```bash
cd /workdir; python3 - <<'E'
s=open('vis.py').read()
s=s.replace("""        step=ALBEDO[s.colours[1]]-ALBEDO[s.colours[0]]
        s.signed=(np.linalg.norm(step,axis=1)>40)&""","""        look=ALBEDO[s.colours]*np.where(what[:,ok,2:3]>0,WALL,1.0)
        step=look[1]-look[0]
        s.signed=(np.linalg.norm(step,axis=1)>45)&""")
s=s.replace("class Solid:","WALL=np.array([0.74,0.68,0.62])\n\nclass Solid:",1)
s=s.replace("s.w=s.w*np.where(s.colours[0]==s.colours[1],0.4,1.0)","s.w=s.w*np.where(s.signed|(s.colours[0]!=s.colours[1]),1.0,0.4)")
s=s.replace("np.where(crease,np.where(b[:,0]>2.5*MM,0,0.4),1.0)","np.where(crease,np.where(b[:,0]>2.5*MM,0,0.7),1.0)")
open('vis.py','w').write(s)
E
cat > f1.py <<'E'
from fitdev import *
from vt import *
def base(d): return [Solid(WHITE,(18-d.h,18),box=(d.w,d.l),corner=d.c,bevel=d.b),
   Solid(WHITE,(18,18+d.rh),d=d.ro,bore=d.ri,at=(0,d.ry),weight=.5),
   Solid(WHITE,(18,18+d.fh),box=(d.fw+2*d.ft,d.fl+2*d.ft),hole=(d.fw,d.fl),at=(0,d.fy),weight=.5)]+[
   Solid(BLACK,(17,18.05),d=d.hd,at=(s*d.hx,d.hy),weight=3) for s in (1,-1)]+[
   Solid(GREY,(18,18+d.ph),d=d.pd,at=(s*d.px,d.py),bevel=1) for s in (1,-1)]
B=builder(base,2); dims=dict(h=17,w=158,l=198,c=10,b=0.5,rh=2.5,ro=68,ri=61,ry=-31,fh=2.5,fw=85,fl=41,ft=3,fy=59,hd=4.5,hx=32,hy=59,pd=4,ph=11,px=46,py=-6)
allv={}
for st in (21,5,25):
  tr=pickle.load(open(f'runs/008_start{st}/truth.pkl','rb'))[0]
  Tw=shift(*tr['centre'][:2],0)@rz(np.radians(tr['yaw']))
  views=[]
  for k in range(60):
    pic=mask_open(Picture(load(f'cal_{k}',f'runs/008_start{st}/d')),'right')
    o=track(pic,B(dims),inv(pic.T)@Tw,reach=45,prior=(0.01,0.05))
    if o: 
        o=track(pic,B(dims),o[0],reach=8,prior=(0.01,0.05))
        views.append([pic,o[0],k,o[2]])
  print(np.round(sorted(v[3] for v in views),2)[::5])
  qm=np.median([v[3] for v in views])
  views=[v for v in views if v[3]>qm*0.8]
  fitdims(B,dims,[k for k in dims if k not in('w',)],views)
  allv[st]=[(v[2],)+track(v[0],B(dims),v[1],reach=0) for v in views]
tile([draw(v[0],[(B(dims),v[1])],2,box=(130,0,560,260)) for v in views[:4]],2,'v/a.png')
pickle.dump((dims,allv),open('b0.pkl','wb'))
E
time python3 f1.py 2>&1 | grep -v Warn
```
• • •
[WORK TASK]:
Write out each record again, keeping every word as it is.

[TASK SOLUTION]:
```bash
cd /workdir; python3 - <<'E'
s=open('vis.py').read()
s=s.replace("""        step=ALBEDO[s.colours[1]]-ALBEDO[s.colours[0]]
        s.signed=(np.linalg.norm(step,axis=1)>40)&""","""        look=ALBEDO[s.colours]*np.where(what[:,ok,2:3]>0,WALL,1.0)
        step=look[1]-look[0]
        s.signed=(np.linalg.norm(step,axis=1)>45)&""")
s=s.replace("class Solid:","WALL=np.array([0.74,0.68,0.62])\n\nclass Solid:",1)
s=s.replace("s.w=s.w*np.where(s.colours[0]==s.colours[1],0.4,1.0)","s.w=s.w*np.where(s.signed|(s.colours[0]!=s.colours[1]),1.0,0.4)")
s=s.replace("np.where(crease,np.where(b[:,0]>2.5*MM,0,0.4),1.0)","np.where(crease,np.where(b[:,0]>2.5*MM,0,0.7),1.0)")
open('vis.py','w').write(s)
E
cat > f1.py <<'E'
from fitdev import *
from vt import *
def base(d): return [Solid(WHITE,(18-d.h,18),box=(d.w,d.l),corner=d.c,bevel=d.b),
   Solid(WHITE,(18,18+d.rh),d=d.ro,bore=d.ri,at=(0,d.ry),weight=.5),
   Solid(WHITE,(18,18+d.fh),box=(d.fw+2*d.ft,d.fl+2*d.ft),hole=(d.fw,d.fl),at=(0,d.fy),weight=.5)]+[
   Solid(BLACK,(17,18.05),d=d.hd,at=(s*d.hx,d.hy),weight=3) for s in (1,-1)]+[
   Solid(GREY,(18,18+d.ph),d=d.pd,at=(s*d.px,d.py),bevel=1) for s in (1,-1)]
B=builder(base,2); dims=dict(h=17,w=158,l=198,c=10,b=0.5,rh=2.5,ro=68,ri=61,ry=-31,fh=2.5,fw=85,fl=41,ft=3,fy=59,hd=4.5,hx=32,hy=59,pd=4,ph=11,px=46,py=-6)
allv={}
for st in (21,5,25):
  tr=pickle.load(open(f'runs/008_start{st}/truth.pkl','rb'))[0]
  Tw=shift(*tr['centre'][:2],0)@rz(np.radians(tr['yaw']))
  views=[]
  for k in range(60):
    pic=mask_open(Picture(load(f'cal_{k}',f'runs/008_start{st}/d')),'right')
    o=track(pic,B(dims),inv(pic.T)@Tw,reach=45,prior=(0.01,0.05))
    if o: 
        o=track(pic,B(dims),o[0],reach=8,prior=(0.01,0.05))
        views.append([pic,o[0],k,o[2]])
  print(np.round(sorted(v[3] for v in views),2)[::5])
  qm=np.median([v[3] for v in views])
  views=[v for v in views if v[3]>qm*0.8]
  fitdims(B,dims,[k for k in dims if k not in('w',)],views)
  allv[st]=[(v[2],)+track(v[0],B(dims),v[1],reach=0) for v in views]
tile([draw(v[0],[(B(dims),v[1])],2,box=(130,0,560,260)) for v in views[:4]],2,'v/a.png')
pickle.dump((dims,allv),open('b0.pkl','wb'))
E
time python3 f1.py 2>&1 | grep -v Warn
```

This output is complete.